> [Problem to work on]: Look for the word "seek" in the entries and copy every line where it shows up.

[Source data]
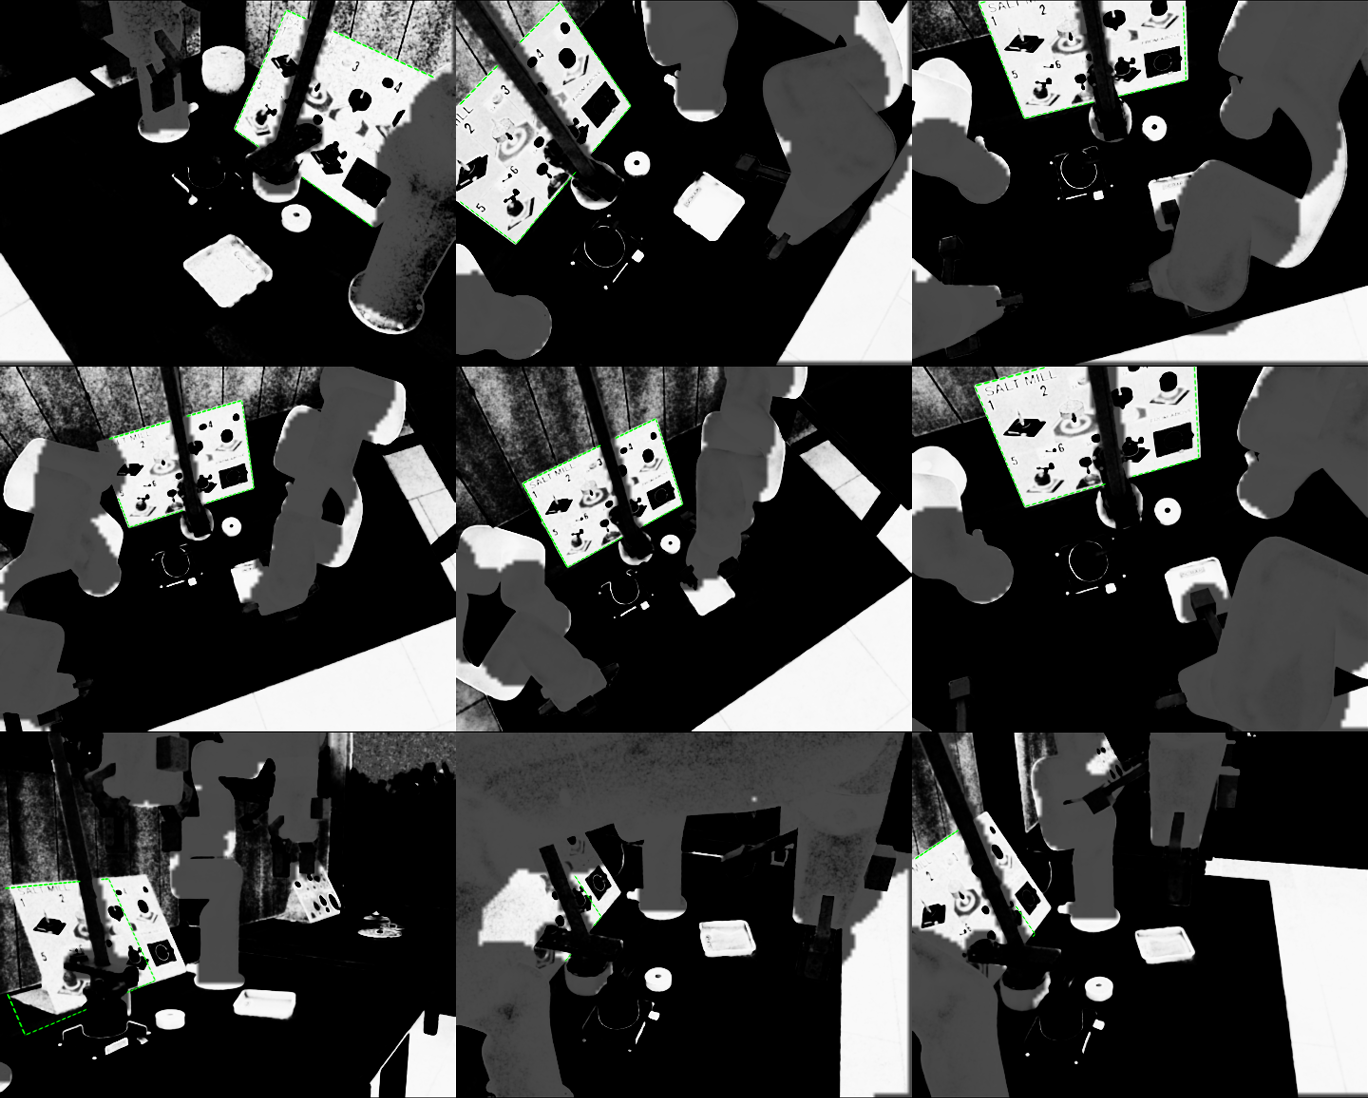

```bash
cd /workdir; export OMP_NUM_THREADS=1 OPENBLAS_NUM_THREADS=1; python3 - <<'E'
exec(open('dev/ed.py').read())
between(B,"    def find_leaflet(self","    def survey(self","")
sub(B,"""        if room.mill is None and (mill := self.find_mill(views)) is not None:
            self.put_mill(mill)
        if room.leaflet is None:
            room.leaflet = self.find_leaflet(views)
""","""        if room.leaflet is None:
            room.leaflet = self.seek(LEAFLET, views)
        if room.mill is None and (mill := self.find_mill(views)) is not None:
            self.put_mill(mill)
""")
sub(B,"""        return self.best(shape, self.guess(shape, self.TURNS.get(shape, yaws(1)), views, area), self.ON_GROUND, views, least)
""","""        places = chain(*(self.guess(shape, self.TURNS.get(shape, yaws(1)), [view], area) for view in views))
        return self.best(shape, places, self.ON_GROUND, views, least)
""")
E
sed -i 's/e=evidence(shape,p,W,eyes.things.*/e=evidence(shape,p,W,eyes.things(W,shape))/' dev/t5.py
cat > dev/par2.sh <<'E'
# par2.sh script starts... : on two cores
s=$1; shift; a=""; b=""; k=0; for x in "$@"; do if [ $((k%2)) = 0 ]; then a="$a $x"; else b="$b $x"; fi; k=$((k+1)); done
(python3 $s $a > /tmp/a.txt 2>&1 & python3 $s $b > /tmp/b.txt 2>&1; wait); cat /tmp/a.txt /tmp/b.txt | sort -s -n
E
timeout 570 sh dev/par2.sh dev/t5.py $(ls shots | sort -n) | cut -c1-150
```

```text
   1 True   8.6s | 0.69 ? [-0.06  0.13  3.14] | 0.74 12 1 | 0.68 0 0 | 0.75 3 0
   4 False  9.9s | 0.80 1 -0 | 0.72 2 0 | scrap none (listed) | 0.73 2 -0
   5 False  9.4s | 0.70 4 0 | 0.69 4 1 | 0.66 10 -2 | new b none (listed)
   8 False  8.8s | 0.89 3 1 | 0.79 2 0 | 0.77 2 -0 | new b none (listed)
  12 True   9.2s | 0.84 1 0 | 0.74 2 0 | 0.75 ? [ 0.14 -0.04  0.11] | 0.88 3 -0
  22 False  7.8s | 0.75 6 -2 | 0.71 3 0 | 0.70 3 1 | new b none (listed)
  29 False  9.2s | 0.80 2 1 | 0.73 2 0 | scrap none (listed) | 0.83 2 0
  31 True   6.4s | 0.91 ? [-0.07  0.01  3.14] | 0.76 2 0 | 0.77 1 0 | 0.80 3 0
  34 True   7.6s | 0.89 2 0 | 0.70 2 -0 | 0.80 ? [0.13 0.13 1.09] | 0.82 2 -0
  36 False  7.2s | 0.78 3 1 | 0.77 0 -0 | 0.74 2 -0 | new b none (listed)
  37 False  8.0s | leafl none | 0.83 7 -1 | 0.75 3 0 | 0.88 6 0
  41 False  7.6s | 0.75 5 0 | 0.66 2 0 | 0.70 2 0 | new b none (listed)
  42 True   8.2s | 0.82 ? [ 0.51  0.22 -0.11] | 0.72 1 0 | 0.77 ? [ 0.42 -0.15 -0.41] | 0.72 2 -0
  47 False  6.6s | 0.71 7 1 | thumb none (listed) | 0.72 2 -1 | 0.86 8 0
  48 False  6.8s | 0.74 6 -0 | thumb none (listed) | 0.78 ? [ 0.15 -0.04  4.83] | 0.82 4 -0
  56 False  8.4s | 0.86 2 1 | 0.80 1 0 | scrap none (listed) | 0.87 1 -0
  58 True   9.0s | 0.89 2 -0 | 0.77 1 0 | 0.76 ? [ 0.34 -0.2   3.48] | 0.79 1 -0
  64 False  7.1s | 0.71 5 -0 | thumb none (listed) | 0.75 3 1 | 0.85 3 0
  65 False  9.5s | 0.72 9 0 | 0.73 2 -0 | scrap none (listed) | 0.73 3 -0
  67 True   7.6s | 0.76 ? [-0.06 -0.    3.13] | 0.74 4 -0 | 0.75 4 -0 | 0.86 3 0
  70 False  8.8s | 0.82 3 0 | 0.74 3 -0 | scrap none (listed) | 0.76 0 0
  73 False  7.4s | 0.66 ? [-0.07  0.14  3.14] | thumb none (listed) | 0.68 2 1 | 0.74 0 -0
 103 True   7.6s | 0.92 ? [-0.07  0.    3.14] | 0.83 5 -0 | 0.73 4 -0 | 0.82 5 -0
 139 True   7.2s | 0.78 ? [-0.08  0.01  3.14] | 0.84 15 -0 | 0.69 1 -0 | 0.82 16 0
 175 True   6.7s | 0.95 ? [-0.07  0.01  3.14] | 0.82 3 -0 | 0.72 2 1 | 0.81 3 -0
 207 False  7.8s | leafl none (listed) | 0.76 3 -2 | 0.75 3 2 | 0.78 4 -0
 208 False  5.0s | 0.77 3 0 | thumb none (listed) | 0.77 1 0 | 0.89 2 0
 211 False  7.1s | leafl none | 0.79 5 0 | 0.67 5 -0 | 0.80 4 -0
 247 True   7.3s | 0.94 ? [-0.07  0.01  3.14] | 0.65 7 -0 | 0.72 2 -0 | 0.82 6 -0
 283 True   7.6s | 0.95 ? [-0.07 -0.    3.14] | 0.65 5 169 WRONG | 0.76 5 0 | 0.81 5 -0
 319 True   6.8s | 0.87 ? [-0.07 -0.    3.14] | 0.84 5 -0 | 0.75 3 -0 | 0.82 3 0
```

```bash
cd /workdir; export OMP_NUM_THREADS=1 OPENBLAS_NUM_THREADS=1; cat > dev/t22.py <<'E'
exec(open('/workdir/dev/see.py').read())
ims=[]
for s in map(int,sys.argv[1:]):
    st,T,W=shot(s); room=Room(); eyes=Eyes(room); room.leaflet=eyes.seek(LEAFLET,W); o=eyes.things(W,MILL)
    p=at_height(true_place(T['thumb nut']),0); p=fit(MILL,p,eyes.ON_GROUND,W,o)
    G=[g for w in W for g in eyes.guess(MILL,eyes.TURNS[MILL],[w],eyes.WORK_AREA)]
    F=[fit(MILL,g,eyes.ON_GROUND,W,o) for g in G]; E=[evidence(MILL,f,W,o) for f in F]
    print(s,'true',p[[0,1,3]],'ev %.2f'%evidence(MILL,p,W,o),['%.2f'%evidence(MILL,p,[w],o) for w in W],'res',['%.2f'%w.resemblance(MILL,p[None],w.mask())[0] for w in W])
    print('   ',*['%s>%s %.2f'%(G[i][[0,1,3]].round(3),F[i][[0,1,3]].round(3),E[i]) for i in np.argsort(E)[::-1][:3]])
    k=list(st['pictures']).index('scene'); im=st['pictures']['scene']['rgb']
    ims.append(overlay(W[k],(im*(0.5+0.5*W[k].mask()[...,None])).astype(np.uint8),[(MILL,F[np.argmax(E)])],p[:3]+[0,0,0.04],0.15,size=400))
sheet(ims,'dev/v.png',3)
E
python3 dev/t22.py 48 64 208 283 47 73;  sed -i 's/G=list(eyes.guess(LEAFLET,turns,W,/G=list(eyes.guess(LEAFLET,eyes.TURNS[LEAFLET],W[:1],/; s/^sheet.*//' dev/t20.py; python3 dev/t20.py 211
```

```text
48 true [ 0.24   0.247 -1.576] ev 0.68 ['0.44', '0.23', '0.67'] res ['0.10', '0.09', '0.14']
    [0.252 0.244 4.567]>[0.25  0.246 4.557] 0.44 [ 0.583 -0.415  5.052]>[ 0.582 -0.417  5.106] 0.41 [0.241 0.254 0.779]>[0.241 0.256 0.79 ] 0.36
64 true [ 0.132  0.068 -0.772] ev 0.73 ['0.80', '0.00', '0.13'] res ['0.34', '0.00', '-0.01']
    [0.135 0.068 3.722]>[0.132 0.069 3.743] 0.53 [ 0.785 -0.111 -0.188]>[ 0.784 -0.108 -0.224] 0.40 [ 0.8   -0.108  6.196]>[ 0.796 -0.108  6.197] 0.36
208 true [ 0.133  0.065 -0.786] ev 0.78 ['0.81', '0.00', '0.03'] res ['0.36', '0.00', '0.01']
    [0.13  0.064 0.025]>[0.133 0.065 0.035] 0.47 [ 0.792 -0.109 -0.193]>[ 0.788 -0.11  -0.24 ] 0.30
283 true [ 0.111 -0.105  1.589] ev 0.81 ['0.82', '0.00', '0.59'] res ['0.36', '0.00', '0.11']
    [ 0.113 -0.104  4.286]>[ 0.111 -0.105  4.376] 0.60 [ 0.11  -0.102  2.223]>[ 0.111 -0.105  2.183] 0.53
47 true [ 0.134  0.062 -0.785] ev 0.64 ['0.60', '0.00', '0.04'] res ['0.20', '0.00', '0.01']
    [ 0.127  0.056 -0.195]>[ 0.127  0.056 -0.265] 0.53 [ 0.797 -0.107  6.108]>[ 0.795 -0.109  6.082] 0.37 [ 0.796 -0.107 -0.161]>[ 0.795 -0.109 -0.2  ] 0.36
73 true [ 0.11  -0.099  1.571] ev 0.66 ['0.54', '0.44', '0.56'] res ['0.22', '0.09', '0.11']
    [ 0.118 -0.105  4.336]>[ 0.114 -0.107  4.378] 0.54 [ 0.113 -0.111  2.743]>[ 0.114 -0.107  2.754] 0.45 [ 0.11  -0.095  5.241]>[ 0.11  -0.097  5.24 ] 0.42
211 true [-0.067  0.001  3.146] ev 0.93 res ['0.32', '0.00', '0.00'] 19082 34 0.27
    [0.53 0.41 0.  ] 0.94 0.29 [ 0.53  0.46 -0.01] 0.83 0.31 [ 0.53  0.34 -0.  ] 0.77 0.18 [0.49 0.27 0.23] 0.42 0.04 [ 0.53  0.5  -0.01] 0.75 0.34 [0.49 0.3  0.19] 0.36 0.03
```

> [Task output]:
            room.leaflet = self.seek(LEAFLET, views)
    st,T,W=shot(s); room=Room(); eyes=Eyes(room); room.leaflet=eyes.seek(LEAFLET,W); o=eyes.things(W,MILL)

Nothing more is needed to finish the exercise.